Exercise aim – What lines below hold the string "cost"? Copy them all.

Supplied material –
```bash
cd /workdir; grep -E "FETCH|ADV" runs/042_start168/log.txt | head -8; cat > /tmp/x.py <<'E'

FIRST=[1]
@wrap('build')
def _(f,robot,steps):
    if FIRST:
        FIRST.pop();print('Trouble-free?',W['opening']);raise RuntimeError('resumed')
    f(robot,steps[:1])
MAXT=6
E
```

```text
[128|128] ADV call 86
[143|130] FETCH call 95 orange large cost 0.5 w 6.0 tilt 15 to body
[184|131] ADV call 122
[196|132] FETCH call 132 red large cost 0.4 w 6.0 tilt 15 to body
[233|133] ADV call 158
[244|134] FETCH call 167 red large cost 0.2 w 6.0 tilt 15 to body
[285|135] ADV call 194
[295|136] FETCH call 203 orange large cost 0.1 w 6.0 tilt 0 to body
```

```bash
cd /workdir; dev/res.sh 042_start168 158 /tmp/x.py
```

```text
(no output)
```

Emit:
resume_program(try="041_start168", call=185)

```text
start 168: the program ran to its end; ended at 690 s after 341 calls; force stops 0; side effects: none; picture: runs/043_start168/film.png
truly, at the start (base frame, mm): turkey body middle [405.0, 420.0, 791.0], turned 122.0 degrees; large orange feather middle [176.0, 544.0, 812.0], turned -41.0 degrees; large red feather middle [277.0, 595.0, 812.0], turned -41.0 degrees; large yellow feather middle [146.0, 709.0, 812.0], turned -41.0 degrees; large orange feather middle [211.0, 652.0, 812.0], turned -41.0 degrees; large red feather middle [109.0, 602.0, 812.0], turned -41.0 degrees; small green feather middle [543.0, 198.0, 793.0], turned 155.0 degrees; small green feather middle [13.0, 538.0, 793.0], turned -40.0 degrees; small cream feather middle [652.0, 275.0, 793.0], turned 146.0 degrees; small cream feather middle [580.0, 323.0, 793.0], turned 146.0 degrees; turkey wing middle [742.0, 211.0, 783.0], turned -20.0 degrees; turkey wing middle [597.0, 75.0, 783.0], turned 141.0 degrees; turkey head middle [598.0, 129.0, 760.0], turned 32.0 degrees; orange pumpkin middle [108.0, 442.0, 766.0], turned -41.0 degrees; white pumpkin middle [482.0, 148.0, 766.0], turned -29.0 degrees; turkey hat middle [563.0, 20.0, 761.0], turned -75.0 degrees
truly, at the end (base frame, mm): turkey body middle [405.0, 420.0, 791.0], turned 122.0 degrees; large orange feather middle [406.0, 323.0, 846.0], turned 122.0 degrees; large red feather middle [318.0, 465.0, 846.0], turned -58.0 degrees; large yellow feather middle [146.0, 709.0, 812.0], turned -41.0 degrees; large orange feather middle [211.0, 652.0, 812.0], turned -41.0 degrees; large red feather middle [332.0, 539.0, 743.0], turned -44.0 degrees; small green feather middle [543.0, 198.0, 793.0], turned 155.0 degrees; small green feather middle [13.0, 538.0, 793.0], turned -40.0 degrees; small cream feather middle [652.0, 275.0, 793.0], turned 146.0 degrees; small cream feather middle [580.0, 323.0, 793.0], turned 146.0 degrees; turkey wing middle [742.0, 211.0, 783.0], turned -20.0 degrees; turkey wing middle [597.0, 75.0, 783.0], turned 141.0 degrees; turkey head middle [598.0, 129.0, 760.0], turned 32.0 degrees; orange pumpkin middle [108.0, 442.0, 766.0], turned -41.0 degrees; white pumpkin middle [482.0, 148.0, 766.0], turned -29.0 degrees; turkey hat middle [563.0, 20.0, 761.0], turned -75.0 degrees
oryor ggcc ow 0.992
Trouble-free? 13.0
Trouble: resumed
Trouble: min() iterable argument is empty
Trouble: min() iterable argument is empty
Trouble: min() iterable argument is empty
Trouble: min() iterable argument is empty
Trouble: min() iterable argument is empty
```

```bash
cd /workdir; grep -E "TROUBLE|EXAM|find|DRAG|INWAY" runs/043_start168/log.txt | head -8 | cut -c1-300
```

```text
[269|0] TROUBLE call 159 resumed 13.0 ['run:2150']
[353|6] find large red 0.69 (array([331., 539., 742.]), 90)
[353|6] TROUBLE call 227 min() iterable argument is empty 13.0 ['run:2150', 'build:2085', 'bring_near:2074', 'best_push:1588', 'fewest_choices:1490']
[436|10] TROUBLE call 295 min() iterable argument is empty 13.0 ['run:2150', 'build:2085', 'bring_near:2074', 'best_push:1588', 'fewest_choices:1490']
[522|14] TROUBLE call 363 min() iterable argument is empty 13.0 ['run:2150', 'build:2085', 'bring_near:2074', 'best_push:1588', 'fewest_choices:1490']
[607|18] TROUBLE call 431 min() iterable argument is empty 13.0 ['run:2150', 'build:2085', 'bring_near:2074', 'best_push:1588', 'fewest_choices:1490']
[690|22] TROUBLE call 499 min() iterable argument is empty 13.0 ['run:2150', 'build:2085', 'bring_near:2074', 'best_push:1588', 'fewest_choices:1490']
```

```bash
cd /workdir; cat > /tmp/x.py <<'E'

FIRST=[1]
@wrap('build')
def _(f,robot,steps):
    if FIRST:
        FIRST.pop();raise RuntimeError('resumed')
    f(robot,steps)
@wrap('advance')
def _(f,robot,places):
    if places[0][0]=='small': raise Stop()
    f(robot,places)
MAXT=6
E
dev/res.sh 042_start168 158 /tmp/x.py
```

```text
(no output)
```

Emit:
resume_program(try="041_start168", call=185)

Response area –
[143|130] FETCH call 95 orange large cost 0.5 w 6.0 tilt 15 to body
[196|132] FETCH call 132 red large cost 0.4 w 6.0 tilt 15 to body
[244|134] FETCH call 167 red large cost 0.2 w 6.0 tilt 15 to body
[295|136] FETCH call 203 orange large cost 0.1 w 6.0 tilt 0 to body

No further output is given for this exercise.